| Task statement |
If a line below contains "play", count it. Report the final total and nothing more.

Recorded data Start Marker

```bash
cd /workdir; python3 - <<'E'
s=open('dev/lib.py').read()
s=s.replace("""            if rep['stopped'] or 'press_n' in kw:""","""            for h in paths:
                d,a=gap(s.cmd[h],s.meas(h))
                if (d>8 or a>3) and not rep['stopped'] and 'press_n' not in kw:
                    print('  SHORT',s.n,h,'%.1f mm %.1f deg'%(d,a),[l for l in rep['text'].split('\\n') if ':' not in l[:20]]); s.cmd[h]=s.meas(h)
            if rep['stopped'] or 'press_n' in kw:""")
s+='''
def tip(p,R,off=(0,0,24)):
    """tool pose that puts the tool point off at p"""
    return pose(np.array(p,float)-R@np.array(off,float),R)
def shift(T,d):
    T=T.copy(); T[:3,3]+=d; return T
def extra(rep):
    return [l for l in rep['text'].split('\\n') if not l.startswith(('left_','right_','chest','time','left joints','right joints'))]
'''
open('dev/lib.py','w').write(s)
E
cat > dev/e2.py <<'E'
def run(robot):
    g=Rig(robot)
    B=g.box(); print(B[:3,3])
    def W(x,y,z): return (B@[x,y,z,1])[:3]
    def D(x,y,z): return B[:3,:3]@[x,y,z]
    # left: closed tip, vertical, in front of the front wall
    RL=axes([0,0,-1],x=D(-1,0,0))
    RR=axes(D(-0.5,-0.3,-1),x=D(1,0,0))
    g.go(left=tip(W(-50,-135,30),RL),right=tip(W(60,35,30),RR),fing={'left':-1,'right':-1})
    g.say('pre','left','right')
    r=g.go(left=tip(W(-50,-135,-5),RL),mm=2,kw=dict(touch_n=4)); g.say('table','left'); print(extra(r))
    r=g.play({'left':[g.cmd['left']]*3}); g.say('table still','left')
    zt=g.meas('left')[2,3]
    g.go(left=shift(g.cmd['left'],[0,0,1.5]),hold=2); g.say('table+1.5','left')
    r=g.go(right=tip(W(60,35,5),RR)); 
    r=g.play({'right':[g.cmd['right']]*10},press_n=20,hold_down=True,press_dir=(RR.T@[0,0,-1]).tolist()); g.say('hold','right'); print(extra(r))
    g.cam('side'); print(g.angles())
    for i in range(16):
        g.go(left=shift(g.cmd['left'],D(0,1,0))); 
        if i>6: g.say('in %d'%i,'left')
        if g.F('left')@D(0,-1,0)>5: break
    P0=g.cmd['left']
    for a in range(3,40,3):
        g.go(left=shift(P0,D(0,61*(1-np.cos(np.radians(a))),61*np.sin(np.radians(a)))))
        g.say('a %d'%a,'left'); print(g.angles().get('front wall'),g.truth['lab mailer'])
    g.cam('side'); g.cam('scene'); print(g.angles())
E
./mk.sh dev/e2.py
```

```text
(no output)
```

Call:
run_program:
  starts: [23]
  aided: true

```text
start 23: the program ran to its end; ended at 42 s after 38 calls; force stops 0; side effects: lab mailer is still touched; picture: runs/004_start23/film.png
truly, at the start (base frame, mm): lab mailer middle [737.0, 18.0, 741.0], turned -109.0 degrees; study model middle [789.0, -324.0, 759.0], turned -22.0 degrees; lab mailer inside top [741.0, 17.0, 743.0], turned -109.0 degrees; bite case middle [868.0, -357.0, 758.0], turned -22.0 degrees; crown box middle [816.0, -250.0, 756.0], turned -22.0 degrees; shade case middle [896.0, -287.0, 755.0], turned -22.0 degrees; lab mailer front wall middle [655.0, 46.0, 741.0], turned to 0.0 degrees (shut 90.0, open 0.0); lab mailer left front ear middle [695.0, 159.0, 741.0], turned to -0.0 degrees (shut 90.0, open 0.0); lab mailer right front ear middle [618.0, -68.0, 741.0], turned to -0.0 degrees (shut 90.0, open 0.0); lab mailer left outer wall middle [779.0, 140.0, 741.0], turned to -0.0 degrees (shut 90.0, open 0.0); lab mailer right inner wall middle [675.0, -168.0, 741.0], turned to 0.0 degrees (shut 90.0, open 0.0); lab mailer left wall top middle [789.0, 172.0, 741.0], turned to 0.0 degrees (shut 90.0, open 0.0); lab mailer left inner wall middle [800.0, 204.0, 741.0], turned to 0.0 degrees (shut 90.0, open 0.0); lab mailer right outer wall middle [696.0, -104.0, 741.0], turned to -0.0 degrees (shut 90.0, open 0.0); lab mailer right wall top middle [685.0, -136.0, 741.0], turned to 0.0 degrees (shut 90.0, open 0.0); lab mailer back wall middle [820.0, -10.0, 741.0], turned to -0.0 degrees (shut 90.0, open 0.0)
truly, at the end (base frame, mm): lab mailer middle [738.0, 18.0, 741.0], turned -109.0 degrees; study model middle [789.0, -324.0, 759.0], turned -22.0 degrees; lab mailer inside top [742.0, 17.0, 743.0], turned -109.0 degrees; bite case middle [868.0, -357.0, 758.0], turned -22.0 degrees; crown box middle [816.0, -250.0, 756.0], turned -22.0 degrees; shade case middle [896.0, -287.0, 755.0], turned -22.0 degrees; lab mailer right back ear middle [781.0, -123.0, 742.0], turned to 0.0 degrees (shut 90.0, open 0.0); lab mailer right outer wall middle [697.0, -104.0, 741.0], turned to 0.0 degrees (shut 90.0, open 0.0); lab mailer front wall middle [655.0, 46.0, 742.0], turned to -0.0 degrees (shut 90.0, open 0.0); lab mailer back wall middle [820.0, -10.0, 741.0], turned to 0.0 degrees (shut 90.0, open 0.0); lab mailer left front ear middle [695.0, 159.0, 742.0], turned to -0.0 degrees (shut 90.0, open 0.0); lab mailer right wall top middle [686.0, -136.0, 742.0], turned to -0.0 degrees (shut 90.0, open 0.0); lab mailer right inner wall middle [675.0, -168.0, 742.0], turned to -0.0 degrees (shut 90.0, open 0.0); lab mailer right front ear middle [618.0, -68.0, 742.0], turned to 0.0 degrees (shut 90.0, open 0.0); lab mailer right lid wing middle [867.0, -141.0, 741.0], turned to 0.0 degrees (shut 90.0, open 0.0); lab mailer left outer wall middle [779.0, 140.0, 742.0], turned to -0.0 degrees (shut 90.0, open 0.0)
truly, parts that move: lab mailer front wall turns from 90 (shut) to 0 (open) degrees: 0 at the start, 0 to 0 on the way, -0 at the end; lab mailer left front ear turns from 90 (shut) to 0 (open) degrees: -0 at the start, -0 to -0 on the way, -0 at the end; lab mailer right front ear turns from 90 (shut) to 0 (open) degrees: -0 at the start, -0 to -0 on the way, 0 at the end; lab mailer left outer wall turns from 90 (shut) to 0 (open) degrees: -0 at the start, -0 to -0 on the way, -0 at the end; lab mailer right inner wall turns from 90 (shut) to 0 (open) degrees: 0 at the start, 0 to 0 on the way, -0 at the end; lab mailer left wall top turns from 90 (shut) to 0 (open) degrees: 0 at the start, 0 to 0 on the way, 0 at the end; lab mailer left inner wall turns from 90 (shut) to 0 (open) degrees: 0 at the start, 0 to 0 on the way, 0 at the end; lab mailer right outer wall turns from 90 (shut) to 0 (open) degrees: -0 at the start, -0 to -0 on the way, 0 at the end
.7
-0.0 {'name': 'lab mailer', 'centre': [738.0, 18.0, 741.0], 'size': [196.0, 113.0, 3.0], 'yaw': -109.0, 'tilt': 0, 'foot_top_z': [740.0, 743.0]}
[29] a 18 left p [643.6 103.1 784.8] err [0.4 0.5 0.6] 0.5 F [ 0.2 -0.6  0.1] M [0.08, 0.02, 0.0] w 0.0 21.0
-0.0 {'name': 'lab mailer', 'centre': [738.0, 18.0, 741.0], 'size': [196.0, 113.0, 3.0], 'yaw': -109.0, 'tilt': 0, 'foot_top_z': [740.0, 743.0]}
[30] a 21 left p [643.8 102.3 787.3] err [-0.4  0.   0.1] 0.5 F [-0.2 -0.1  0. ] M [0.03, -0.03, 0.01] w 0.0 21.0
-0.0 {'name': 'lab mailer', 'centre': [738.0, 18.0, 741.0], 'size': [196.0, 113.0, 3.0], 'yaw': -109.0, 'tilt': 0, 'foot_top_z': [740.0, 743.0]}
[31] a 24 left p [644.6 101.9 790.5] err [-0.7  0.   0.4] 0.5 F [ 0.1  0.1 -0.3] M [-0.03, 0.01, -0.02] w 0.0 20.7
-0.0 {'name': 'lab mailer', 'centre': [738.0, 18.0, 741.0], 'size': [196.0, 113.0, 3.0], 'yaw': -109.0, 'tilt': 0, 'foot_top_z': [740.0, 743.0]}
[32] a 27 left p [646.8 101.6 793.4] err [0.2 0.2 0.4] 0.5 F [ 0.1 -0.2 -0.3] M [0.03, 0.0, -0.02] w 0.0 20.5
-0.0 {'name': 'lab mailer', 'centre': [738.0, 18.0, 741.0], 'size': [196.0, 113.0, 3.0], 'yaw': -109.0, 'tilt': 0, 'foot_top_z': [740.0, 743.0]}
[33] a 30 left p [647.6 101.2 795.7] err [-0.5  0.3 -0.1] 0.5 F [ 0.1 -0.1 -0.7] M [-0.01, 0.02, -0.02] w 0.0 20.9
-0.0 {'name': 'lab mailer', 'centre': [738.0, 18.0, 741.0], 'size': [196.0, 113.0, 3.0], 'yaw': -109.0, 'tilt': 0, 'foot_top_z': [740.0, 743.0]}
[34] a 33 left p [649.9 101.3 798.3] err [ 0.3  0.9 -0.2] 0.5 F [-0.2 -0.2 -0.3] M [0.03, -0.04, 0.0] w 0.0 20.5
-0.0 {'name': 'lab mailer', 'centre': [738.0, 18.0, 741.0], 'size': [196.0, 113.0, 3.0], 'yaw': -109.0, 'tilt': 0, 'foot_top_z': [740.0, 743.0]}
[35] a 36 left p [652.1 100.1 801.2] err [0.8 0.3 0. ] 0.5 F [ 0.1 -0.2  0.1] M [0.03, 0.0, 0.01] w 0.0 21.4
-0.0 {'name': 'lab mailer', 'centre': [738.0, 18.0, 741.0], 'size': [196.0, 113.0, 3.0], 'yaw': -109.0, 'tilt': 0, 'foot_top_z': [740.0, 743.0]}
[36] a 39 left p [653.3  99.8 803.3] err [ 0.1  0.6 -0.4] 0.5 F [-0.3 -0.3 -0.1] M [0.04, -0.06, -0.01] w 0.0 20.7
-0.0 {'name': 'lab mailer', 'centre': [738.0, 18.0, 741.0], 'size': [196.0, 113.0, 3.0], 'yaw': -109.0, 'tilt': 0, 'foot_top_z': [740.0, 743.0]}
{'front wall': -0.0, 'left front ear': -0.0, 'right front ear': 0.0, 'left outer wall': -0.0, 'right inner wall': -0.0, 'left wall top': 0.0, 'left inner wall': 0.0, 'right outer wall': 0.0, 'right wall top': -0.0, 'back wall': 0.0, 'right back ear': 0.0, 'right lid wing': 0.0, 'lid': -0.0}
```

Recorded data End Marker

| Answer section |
2